Изобретатель взглянул на свои наручные часы, затем приложил их к уху.
– Мои, похоже, стоят. Вася, который час?
– Не знаю. У меня в телефоне батарея села.
– Значит, мы не знаем, куда идти, и у нас нет связи, – грустно констатировал я. Наручных часов я не носил, а свой мобильный телефон оставил заряжаться у себя в номере.
– Ну как так, Петя? – недоумевал доктор. – Ты же за столько лет каждое дерево тут должен был выучить!
– В том-то и дело, что я не узнаю ничего! Незнакомые места! И солнца, как назло, не видно…
– Ну, давайте муравейник поищем, что ли, – предложил я.
– Ну мы и ослы! – воскликнул доктор. – Конечно, давайте.
Мы рассредоточились и побрели в поисках муравейника.
– Нашел! – объявил доктор спустя несколько минут.
– И я нашел, – крикнул изобретатель. – Теперь хоть какая-то ясность будет.
Я тоже нашел муравейник. Увы, вместо ясности, муравейники привели нас в полное замешательство: они указывали на юг в совершенно разных направлениях.
– Дела! Так бывает разве, дядя Петя?
– Первый раз такое вижу! – обескураженно пробормотал изобретатель. – Аномалия какая-то. Может, поищем муравейники в другом месте?

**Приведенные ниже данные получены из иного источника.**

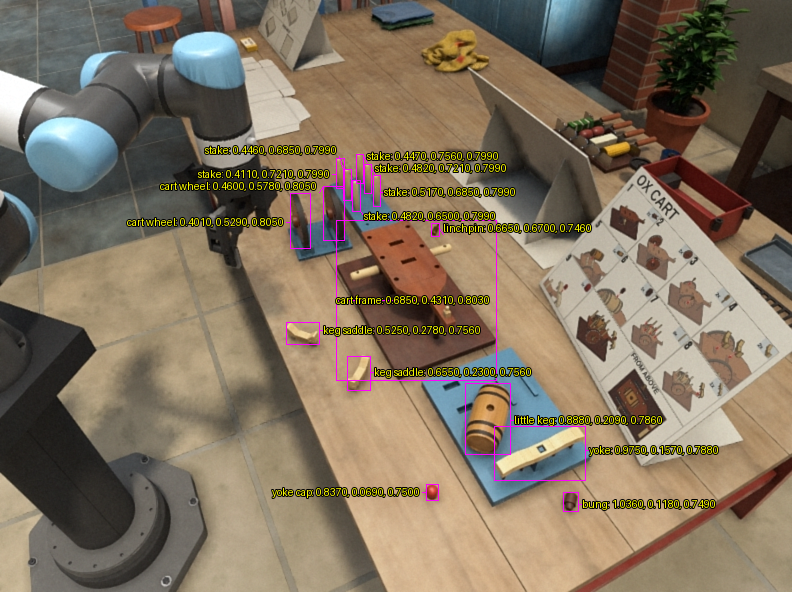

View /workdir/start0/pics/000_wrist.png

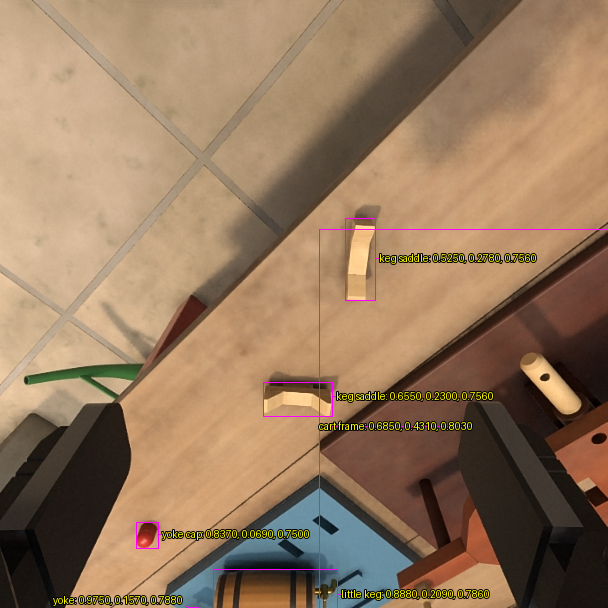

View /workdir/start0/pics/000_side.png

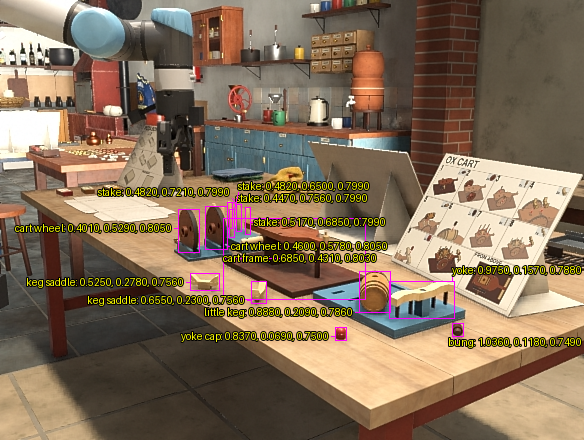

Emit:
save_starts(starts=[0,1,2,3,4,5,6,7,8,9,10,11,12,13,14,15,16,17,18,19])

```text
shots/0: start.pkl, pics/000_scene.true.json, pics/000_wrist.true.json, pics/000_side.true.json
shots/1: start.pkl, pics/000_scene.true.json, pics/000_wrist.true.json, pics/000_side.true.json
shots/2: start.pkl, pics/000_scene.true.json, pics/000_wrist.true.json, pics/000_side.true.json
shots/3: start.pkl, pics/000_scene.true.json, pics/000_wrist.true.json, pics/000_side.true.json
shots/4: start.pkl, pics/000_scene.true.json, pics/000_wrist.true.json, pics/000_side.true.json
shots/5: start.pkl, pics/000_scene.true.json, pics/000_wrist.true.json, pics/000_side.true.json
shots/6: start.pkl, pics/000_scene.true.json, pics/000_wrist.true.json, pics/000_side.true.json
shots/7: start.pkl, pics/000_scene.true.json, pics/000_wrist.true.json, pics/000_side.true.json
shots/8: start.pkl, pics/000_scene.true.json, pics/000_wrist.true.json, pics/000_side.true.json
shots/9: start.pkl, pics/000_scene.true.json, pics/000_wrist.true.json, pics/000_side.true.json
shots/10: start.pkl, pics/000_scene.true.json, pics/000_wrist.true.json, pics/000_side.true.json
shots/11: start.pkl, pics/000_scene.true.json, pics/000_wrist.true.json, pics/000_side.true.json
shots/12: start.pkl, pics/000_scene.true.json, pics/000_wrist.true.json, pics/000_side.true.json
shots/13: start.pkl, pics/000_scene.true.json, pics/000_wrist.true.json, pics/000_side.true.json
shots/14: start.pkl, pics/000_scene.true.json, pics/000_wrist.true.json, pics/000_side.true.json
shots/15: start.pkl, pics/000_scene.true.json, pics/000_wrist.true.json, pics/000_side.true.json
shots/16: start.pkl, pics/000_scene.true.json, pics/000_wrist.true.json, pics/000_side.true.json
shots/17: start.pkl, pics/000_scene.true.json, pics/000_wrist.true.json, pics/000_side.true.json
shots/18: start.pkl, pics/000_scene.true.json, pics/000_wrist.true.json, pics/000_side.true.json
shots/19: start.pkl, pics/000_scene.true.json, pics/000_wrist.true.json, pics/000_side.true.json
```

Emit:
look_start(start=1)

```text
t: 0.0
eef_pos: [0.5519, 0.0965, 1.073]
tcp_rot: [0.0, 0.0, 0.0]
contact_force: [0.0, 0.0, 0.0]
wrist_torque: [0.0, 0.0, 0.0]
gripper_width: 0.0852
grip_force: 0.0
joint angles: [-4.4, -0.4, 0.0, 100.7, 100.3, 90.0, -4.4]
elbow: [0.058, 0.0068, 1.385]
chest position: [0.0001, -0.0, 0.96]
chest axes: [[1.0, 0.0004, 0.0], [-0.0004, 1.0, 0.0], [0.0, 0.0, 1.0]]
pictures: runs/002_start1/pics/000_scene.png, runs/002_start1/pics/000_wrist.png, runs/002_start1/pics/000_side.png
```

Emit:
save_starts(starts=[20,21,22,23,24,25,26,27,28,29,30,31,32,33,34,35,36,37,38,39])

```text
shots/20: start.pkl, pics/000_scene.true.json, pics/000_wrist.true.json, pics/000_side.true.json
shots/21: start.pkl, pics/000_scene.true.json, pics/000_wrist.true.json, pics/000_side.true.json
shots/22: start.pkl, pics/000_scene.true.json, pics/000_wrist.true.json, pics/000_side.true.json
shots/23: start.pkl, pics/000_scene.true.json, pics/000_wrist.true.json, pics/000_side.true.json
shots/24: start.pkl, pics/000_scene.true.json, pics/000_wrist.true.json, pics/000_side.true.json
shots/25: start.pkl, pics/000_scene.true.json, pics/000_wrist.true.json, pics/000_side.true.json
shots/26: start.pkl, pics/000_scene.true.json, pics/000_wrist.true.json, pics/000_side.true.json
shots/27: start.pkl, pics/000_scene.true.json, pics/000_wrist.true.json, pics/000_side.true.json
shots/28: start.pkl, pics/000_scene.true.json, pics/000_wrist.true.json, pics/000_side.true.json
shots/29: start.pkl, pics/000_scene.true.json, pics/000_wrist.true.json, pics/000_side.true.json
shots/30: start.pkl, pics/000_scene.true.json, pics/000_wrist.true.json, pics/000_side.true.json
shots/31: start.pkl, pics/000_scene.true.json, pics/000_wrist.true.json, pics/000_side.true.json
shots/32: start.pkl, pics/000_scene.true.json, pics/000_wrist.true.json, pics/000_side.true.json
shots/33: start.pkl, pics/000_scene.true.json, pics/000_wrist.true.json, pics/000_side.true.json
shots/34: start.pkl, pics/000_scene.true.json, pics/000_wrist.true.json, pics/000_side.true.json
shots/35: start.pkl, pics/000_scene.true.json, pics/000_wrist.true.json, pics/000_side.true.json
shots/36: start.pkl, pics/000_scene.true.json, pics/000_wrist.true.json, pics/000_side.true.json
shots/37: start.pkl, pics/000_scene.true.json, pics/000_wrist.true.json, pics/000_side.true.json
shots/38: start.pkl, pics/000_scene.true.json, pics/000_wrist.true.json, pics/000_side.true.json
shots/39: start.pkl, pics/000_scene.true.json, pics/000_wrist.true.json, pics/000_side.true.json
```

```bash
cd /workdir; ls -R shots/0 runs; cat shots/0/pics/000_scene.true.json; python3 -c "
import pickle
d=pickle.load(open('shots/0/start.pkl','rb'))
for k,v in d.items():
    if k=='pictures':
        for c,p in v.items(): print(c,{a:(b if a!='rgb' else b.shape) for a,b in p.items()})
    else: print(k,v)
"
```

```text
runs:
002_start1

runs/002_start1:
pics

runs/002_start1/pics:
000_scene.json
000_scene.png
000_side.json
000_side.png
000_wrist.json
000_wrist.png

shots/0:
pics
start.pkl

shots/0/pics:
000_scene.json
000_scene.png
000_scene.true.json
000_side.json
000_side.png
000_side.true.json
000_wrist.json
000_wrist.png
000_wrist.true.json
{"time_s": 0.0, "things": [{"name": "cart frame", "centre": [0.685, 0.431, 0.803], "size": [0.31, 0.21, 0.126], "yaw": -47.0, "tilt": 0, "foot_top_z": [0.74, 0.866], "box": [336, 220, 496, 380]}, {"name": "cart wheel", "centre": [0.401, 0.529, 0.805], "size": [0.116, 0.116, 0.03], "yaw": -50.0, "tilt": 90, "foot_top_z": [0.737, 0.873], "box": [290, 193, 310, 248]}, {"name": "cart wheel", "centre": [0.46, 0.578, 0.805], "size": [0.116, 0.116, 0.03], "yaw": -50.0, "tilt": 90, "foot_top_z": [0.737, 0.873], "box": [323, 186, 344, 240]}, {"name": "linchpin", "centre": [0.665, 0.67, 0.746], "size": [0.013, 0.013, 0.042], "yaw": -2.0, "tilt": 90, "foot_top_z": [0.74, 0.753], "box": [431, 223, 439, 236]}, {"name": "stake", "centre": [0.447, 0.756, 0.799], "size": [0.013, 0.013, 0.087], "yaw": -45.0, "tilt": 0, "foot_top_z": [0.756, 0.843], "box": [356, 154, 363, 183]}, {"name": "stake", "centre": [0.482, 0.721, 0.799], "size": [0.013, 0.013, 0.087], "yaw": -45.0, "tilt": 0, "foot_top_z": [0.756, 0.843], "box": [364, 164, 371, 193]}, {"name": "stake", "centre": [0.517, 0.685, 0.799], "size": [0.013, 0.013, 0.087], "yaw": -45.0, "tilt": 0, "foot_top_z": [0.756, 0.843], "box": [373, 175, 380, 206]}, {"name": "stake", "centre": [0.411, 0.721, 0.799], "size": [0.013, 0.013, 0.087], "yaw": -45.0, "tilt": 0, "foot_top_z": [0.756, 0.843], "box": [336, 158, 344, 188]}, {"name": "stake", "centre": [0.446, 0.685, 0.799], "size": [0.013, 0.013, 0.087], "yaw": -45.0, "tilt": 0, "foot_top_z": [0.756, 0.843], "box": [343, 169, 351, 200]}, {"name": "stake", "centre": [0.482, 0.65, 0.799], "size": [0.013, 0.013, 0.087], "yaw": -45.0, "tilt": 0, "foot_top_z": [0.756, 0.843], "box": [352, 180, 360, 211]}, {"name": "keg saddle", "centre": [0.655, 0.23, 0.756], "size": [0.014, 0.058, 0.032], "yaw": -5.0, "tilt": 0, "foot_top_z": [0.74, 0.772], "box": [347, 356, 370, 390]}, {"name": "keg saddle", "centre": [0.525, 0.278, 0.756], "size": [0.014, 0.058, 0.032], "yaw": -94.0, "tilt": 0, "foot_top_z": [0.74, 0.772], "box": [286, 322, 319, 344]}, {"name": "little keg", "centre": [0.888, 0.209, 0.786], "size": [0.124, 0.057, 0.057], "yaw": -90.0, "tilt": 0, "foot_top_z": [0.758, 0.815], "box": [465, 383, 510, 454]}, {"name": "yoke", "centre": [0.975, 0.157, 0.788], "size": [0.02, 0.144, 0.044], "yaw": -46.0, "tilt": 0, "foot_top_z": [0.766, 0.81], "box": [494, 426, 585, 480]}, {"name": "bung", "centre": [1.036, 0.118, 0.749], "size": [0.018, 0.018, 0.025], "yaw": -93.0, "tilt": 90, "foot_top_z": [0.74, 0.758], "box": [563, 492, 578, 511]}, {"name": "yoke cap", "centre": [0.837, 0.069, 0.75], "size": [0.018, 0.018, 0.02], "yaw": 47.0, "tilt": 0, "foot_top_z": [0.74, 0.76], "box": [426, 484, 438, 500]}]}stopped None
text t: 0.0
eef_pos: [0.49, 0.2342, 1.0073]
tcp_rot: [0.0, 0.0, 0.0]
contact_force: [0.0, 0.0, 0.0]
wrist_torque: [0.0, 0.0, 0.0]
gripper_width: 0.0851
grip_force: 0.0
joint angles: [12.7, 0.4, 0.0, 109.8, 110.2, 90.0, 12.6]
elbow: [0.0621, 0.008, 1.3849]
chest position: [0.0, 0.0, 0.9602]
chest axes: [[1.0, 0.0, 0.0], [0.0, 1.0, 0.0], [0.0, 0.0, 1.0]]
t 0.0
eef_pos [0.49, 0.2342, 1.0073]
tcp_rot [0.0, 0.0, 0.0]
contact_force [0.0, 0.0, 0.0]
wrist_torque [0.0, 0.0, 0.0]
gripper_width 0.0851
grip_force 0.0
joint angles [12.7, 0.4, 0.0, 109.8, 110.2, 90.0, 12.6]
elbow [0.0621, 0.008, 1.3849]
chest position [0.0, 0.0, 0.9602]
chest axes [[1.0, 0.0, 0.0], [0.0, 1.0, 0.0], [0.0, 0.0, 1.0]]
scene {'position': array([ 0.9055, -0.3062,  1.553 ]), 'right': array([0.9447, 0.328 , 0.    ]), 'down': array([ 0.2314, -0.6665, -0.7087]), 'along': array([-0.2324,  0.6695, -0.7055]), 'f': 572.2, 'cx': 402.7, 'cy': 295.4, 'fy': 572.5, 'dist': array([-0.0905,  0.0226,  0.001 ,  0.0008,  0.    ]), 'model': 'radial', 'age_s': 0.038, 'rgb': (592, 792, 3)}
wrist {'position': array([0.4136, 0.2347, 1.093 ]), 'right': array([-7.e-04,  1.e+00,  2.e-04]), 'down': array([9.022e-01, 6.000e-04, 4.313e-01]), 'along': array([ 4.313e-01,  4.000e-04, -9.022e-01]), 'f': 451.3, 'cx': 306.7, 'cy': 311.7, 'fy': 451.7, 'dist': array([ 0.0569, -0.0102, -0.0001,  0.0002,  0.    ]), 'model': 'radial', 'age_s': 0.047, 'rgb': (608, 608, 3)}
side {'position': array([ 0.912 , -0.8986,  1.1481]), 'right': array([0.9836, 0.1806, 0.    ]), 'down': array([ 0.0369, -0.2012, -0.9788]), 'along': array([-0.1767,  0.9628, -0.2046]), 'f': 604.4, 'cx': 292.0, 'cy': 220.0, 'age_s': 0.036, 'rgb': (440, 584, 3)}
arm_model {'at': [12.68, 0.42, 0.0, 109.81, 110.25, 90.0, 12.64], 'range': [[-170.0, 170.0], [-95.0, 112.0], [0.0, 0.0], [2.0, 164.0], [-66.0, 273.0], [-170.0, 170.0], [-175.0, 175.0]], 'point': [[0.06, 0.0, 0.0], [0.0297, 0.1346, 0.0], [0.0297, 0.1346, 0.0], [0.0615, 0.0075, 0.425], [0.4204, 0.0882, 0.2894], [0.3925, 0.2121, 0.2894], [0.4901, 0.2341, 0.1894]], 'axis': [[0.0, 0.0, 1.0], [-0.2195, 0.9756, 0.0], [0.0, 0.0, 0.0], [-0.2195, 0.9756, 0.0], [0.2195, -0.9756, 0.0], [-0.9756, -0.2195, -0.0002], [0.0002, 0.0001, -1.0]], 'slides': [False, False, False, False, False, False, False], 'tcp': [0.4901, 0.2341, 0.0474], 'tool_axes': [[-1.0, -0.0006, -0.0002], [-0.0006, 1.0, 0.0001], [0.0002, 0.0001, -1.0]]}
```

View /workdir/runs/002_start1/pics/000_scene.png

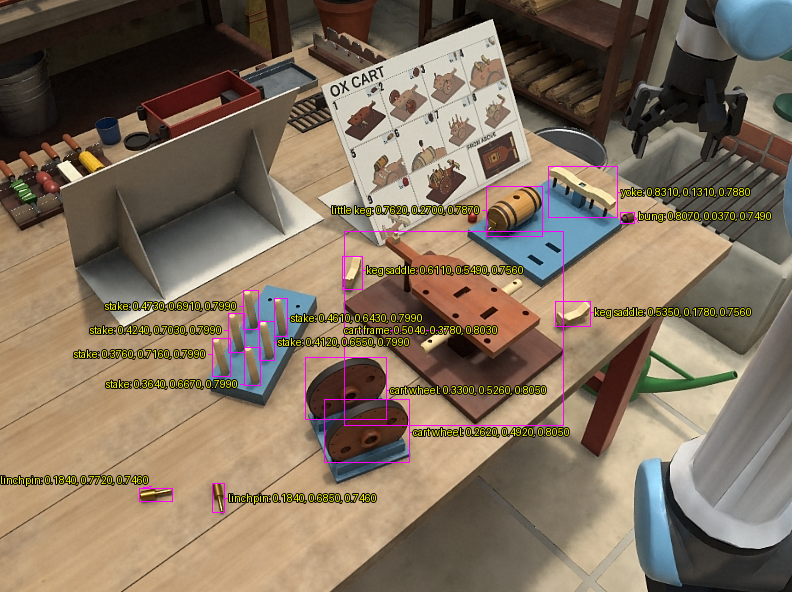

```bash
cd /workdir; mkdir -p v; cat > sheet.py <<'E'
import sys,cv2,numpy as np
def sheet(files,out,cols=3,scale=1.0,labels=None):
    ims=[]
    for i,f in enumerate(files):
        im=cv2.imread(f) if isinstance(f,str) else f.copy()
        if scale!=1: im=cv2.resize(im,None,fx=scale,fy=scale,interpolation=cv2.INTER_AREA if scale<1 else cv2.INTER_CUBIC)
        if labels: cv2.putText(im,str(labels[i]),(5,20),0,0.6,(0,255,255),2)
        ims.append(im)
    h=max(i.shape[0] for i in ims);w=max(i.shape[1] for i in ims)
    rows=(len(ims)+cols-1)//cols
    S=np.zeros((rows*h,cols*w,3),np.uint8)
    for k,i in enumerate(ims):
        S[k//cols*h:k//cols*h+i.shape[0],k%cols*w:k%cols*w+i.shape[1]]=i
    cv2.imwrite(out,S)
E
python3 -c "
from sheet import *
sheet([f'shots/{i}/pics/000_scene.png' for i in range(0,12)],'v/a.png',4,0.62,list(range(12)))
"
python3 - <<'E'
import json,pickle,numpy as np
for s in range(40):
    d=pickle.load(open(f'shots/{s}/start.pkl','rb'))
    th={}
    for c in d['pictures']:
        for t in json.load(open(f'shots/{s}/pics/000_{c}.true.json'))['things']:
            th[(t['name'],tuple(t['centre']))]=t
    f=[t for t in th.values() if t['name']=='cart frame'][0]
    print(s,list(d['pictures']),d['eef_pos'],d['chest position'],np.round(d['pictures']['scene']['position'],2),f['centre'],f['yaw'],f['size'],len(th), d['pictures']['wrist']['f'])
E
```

Ничего лучше мы не придумали, поэтому снова растянулись цепью и двинулись вперед. И тут я увидел гриб. Первый настоящий съедобный гриб в этом сухом лесу. Я присел на корточки и залюбовался находкой. Такого красавца и рвать было жалко. Гриб был, что называется, мечтой грибника: ядреный, крепкий боровик с бархатной каштановой шляпкой набекрень. Две черных бусинки на его ножке имели странное сходство с глазами, и мне на секунду показалось, что гриб внимательно смотрит на меня. Налюбовавшись вдоволь, я потянулся к нему рукой.